'1917': Los horrores de la guerra

'1917': Los horrores de la guerra

5 Butacas de 5

No deja de ser llamativa la sequía de películas bélicas en la época que atravesamos. Al igual que el western o el musical, se ha convertido en un género desterrado. Pero cuando aparecen, llegan con fuerza -desde El libro negro (2006) hasta Dunkerque (2017)-. Ahora es el turno de Sam Mendes, director que adquirió un prestigio absoluto con su debut American Beauty y que posteriormente mantuvo una trayectoria muy interesante con Revolutionary Road, Camino a la perdición y Skyfall.

Su última película, 1917, transporta al espectador a la Primera Guerra Mundial para seguir a dos soldados, Blake y Schofield, en una misión casi imposible: la entrega de un mensaje de vital importancia que evitará un ataque mortífero contra sus hombres. ¿El problema? Que tendrán que atravesar territorio enemigo y, además, se trata de una carrera contrarreloj.

Lo primero y más llamativo de la cinta es su formato.
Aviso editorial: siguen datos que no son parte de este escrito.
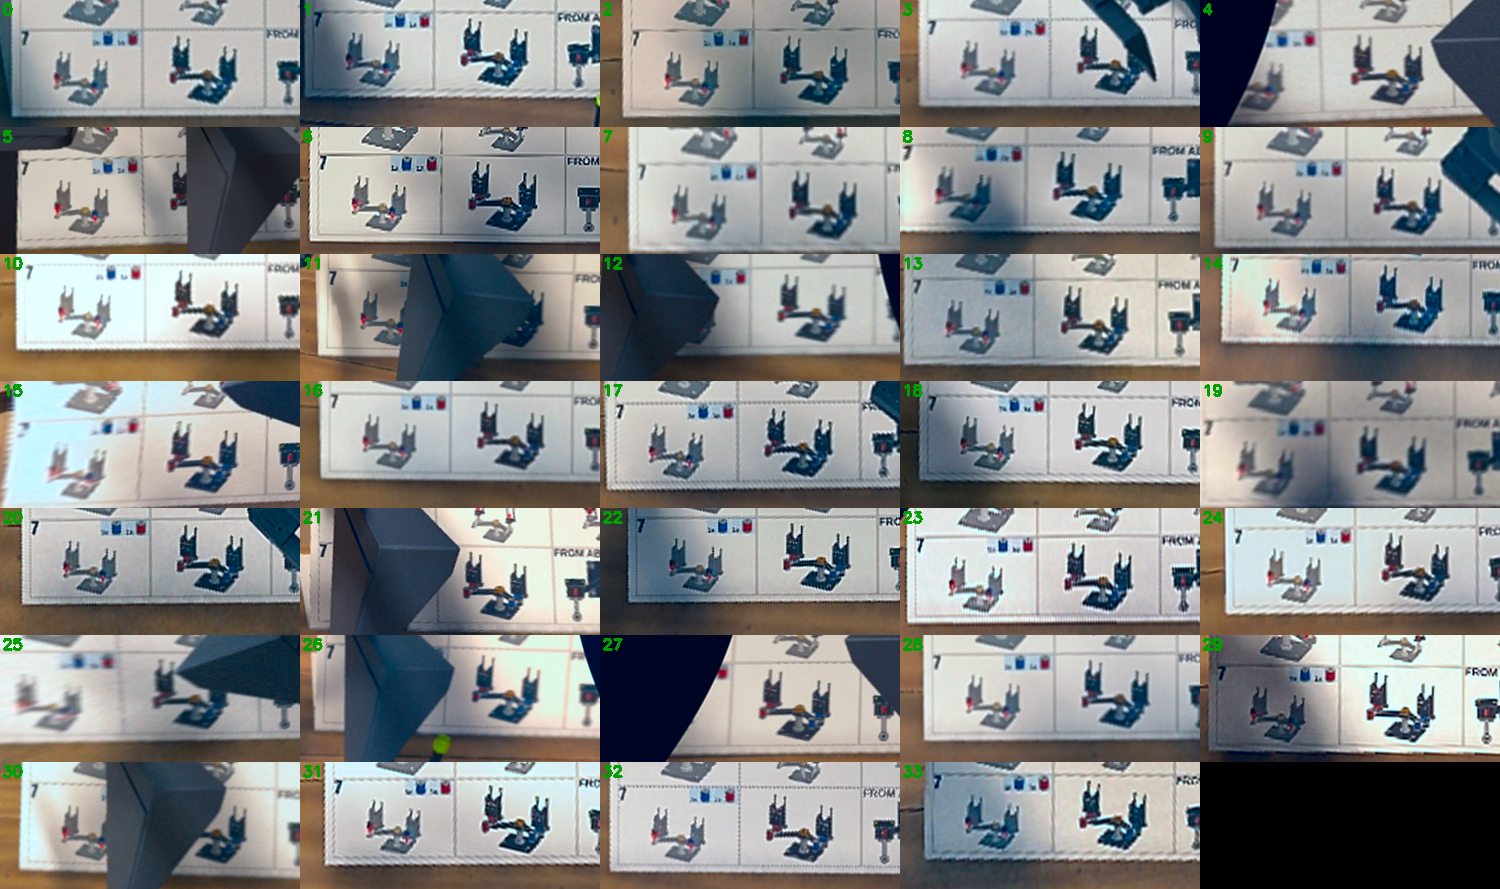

Rodada en un único plano secuencia que recuerda a El arca rusa, Mendes maneja la cámara de forma soberbia y, pese a estar falseado, no se deja intuir donde están los cortes. Exceptuando uno, este servidor no pudo identificarlo, pero si pensar en Alfred Hitchcock y La soga, referente en el juego del falseo de una única secuencia. Pese al alarde estético que podría suponer, es realmente interesante lo intimista que es la película. El director ha usado el plano secuencia para la inmersión del espectador y además ha sabido jugar con él. Una vez que está dentro, ¿por qué sacarlo con escenas de batallas espectaculares? No, 1917 no sigue ese camino. Su ruta es otra: la de la tensión y la asfixia.

A través del seguimiento de dos soldados a lo largo de la tierra de nadie con el objetivo de informar al coronel de que los alemanes les están tendiendo una trampa 1917 juega con la tensión de forma soberbia. Deja al espectador sin aliento a lo largo de casi todo su metraje porque en todo momento puede suceder cualquier cosa y, tal y como permanecen los protagonistas, el espectador está siempre alerta. Cualquier disparo puede acabar con ellos, cualquier mina. En este viaje por la supervivencia hasta las ratas dan miedo. Todos los horrores de la guerra calan en los espectadores: desde los soldados rotos y cansados a los cadáveres entre las trincheras.

Y es que uno de los pilares fundamentales de la cinta es el terror. No el que conocemos como sustos, ni el más rompedor que nos está llegando. Es el terror de ver todas esas imágenes aparentemente inconcebibles y pensar que, no sólo ocurrió, sino que además se repitió. Una de las pruebas de que las personas no aprenden. Relacionado con esto, la conjunción de vida y muerte están presentes a lo largo de toda la cinta representado a través de símbolos: los cerezos rotos, los cementerios, la leche, los niños… Aunque ahora mismo esto no parezca tener mucho sentido, cuando tengas la oportunidad de ver la película, querido lector, sabrás a lo que me refiero.

Podría parecer imposible, pero todo el juego de épica adrenalínica además encuentra momentos para desarrollar el drama humano de forma espectacular. En pocos minutos se empatiza con los protagonistas, pero la película va todavía más allá, logrando momentos de absoluta belleza. Y todo esto se acentúa gracias a una excelente banda sonora de Thomas Newman y una fotografía prodigiosa de Roger Deakins que, además de a La chaqueta metálica, por momentos recuerda a los claroscuros de los pintores barrocos. 

La conclusión es simple: experimentad 1917. A ser posible en una sala con pantalla gigante y buen sistema de sonido. Merece muchísimo la pena vivir la película en las mejores condiciones posibles para lograr una inmersión absoluta. Es un auténtico prodigio que, además de incluir claros tributos a auténticas obras maestras como Senderos de Gloria, logra diferenciarse por méritos propios y, al final, escribir un nuevo capítulo en la historia del cine bélico.